Seven Canfield Boy Scouts earn prestigious Eagle honors


CANFIELD — They tied him up with lifejackets and rolled him down a hill.

No big thing — it was actually pretty fun, said Mark Hahn, one of seven Eagle Scouts from Boy Scout Troop 115 in Canfield who graduated high school this year.

His fellow Eagle Aaron Kwolek had one second-guess, though.

Maybe the bucket on Mark’s head was a bit much.

But if Mark and his friends were able to endure five-foot swells in Ontario’s Georgian Bay, in a storm, in canoes, with yachts going by, then maybe the bucket wasn’t such a big deal either.

They’ve been through a lot together, these friends, including that weeklong camping and canoeing trip on the French River, where the bay was the halfway point, in the summer of 2004. They’ve taken a few trips to the historic battlefield at Gettysburg, Pa., and spent the night once on the USS Little Rock in Buffalo, N.Y., a World War II guided missile cruiser that is now a museum.

“We went whitewater rafting on the New River,” said Eagle Matt McKinney.

“We’d have three more Eagles if we hadn’t gone on whitewater rafting trips,” Aaron said.

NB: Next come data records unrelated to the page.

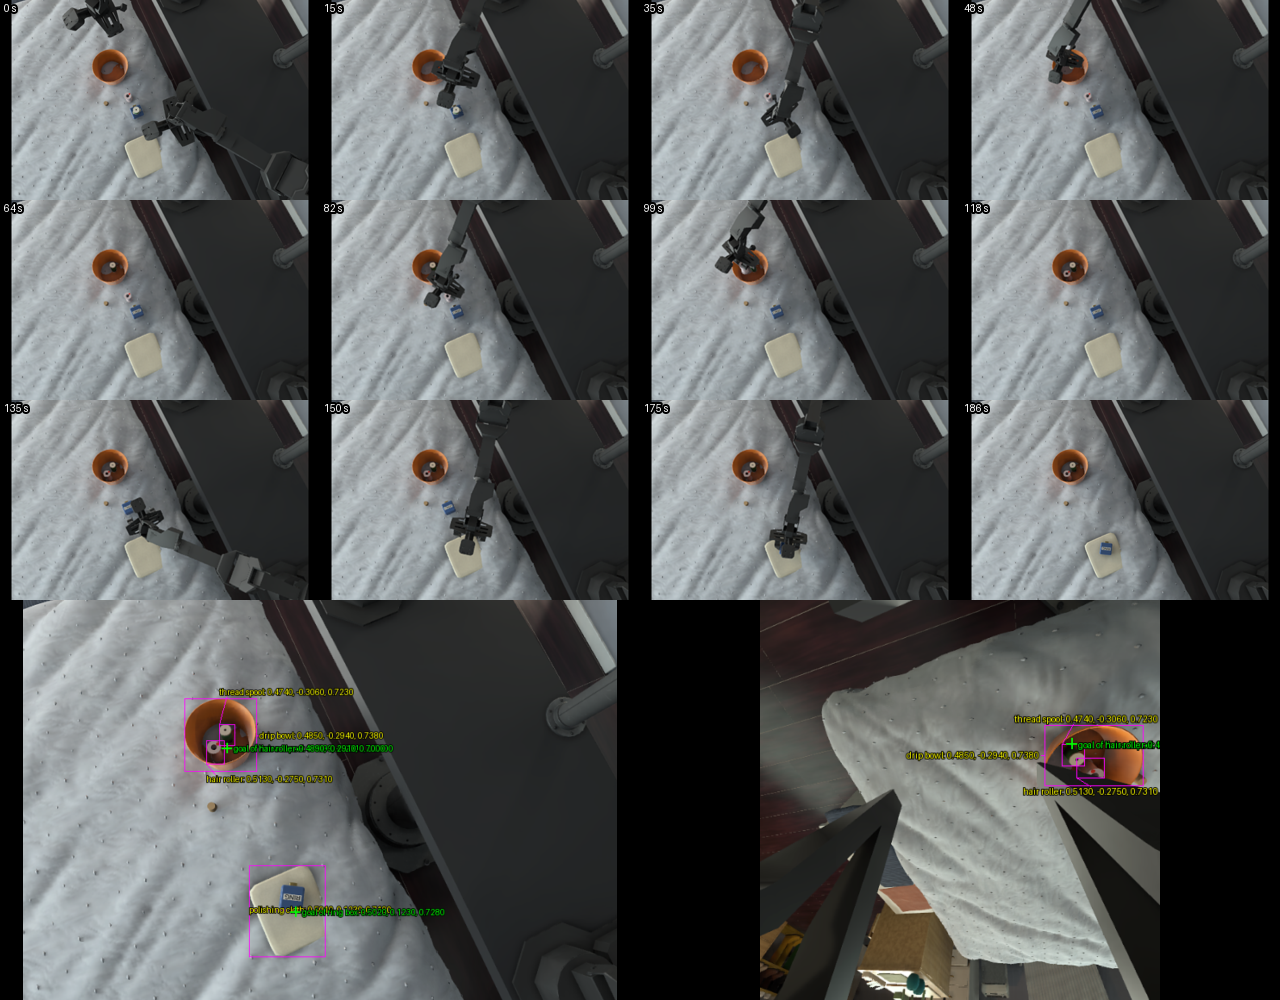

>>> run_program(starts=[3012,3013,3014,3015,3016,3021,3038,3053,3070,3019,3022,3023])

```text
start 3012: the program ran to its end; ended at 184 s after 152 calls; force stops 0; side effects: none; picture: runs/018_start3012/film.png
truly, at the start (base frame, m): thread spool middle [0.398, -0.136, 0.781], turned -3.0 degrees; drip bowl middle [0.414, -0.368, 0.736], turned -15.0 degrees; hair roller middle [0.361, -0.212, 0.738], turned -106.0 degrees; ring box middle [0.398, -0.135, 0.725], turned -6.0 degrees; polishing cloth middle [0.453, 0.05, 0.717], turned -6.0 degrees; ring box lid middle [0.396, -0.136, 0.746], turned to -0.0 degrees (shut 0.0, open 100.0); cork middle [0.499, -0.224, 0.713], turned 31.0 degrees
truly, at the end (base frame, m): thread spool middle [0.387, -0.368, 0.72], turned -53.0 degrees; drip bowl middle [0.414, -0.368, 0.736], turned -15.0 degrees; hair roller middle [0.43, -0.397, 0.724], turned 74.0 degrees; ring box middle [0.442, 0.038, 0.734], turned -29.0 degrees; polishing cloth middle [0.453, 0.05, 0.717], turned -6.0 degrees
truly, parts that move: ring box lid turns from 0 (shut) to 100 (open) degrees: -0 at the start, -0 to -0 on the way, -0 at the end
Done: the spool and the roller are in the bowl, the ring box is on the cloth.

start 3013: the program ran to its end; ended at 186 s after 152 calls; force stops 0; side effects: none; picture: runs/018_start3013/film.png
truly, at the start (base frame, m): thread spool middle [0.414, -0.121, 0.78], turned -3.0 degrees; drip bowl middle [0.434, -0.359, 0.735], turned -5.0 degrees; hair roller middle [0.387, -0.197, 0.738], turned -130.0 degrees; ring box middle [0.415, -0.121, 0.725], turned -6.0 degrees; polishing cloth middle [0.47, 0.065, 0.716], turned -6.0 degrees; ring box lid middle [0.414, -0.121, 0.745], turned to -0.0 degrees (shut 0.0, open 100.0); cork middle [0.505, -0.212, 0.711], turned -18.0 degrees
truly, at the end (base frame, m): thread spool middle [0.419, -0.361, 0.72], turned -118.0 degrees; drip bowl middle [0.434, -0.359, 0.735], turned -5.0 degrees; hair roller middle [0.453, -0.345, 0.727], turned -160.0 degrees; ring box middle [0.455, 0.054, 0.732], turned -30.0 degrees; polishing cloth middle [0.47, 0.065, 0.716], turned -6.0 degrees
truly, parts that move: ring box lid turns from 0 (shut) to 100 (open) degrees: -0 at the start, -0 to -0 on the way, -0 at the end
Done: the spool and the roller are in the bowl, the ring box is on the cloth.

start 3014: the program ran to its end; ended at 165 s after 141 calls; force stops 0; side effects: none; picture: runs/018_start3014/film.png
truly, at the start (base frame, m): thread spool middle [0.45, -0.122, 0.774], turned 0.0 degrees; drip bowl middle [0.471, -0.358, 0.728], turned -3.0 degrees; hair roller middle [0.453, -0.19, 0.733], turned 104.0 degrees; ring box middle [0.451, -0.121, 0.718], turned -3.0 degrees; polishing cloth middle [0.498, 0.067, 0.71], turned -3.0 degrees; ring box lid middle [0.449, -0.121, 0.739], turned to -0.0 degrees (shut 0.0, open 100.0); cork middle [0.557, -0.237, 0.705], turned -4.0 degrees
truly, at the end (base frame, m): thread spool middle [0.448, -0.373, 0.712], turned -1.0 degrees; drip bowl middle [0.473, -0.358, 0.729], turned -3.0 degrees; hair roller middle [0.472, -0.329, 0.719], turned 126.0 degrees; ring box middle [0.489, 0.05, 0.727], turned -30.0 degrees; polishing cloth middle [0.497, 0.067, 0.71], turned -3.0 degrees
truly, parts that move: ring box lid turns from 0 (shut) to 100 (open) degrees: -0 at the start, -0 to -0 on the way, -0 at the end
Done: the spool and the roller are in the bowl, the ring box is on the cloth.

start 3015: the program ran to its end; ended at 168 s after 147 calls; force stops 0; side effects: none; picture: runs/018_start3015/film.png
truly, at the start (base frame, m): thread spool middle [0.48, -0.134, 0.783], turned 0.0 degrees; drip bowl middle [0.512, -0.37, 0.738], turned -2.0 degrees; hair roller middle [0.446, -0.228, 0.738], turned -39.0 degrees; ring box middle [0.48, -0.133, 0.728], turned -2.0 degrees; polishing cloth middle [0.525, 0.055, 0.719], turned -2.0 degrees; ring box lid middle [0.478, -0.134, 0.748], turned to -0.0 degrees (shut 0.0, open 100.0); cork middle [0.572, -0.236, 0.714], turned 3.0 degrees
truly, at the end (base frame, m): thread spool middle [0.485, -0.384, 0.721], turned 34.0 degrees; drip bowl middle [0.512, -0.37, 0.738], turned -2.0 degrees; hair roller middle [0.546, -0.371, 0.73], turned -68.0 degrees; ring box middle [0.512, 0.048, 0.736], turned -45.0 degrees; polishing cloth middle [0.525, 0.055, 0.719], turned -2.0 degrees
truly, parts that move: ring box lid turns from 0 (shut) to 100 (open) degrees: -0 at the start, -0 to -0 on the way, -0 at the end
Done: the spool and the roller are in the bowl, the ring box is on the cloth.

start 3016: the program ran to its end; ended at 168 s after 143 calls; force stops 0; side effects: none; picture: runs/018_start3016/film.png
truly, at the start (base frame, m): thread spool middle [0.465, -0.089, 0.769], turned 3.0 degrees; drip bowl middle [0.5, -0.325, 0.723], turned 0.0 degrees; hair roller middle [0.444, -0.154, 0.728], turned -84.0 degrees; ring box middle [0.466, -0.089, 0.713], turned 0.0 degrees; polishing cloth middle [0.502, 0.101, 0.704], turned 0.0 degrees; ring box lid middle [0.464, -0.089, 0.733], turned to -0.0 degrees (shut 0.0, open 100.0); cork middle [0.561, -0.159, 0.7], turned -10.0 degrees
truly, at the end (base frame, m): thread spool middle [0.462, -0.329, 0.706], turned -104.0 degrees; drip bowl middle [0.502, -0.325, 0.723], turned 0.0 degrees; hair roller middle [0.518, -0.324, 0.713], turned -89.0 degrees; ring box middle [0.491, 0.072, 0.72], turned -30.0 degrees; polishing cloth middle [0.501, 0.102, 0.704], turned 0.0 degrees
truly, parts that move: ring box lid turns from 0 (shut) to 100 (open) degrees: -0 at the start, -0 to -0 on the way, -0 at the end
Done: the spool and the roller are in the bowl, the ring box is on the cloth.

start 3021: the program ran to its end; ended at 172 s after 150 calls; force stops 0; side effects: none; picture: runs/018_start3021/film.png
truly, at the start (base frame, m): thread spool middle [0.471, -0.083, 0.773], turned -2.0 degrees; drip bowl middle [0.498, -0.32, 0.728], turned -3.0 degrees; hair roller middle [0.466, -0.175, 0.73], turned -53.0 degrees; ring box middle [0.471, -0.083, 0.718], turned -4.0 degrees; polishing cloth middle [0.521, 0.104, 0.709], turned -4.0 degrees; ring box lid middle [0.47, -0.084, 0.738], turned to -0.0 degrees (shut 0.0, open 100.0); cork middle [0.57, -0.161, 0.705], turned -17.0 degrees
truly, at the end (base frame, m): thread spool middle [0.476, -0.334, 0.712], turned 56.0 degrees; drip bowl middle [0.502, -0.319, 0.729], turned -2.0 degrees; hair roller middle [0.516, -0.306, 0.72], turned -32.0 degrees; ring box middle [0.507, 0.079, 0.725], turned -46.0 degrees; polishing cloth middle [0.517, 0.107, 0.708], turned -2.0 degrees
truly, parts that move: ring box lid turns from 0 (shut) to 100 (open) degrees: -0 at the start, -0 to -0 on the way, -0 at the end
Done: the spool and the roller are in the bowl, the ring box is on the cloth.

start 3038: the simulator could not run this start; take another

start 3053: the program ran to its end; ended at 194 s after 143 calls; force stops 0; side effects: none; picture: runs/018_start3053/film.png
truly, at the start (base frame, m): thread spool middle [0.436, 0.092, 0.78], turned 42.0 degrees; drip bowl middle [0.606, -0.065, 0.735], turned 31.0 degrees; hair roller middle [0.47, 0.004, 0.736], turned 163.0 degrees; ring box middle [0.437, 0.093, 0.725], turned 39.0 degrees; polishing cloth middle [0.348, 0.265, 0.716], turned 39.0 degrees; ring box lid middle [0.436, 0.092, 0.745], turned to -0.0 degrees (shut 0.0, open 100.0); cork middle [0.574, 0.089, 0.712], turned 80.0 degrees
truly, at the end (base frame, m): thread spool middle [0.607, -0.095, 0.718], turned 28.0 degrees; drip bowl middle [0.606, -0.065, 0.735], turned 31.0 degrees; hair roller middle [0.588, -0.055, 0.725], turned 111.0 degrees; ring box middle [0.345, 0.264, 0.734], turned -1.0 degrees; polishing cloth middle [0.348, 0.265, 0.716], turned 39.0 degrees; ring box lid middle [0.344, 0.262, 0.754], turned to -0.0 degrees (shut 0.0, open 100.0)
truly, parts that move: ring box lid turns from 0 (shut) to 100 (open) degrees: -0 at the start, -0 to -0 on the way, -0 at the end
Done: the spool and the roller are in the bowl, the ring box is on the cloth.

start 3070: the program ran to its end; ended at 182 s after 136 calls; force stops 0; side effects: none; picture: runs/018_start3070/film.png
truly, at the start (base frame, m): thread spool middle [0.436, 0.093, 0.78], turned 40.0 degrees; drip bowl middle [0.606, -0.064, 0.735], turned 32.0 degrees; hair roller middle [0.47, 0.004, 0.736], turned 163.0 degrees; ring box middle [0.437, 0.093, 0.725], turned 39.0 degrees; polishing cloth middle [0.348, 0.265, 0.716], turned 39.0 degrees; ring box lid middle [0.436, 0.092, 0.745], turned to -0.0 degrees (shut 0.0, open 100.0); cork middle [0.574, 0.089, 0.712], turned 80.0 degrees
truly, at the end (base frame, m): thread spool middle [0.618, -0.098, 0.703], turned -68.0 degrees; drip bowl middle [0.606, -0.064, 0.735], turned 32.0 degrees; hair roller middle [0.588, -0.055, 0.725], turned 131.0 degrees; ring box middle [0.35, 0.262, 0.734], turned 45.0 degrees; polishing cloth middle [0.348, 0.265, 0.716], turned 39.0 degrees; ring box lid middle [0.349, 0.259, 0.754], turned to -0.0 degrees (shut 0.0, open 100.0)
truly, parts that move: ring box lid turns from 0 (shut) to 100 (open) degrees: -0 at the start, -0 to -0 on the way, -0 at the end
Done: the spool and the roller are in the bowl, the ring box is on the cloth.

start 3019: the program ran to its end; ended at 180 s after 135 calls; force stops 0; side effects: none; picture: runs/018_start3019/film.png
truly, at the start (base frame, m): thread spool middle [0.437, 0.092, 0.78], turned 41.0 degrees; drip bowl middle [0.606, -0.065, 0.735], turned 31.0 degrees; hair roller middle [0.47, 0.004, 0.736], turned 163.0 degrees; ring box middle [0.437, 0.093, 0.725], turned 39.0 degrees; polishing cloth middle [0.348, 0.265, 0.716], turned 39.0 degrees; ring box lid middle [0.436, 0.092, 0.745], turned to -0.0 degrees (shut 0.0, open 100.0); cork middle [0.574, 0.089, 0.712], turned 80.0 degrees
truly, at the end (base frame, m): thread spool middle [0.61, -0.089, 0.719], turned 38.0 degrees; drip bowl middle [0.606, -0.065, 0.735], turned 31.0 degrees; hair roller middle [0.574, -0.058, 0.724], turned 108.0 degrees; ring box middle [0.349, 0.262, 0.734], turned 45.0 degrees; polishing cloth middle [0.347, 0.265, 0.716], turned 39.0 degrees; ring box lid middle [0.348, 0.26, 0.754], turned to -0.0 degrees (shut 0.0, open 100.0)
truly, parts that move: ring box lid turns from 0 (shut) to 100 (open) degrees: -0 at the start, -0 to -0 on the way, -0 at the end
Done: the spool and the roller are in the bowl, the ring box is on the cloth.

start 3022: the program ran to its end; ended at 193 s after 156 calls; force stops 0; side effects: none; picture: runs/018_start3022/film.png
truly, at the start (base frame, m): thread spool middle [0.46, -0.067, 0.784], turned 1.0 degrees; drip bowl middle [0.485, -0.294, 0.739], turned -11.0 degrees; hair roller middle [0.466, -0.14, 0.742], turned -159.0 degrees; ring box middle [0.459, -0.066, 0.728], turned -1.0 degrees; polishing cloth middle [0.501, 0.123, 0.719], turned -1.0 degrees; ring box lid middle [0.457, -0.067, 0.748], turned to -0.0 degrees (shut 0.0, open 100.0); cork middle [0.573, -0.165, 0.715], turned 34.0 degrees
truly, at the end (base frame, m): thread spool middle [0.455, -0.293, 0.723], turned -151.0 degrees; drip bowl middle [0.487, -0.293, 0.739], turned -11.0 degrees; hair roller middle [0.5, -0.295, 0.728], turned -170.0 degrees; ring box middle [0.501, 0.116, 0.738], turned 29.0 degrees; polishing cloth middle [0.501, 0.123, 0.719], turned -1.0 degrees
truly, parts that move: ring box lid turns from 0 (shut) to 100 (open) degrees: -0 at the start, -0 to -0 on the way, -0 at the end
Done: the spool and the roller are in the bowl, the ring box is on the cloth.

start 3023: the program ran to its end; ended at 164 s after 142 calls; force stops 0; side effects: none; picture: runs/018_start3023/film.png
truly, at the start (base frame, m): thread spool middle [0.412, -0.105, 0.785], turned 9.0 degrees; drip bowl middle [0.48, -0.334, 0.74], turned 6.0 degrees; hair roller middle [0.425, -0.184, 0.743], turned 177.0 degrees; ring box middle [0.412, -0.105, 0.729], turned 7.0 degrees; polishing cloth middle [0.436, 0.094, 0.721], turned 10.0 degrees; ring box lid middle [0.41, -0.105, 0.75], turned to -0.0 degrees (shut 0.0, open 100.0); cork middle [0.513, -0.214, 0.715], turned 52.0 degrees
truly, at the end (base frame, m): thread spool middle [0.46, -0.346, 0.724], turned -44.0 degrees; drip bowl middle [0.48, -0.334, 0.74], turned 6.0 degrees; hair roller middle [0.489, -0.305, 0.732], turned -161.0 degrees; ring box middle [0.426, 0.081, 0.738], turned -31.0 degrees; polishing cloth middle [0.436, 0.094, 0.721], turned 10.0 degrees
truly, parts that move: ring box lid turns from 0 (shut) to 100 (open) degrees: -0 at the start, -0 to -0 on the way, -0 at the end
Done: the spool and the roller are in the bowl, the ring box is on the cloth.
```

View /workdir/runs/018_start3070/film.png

Seven Eagles is plenty from one troop though, when so few Scouts achieve the rank — the organization’s highest. Only about 5 percent who set out to get there do so. Famous Eagles include Gerald Ford, 38th president of the United States; film director Steven Spielberg; TV journalist Walter Cronkite; and William C. DeVries, M.D., who transplanted the first artificial heart.

Like their famous counterparts, Canfield’s newest Eagles are going places.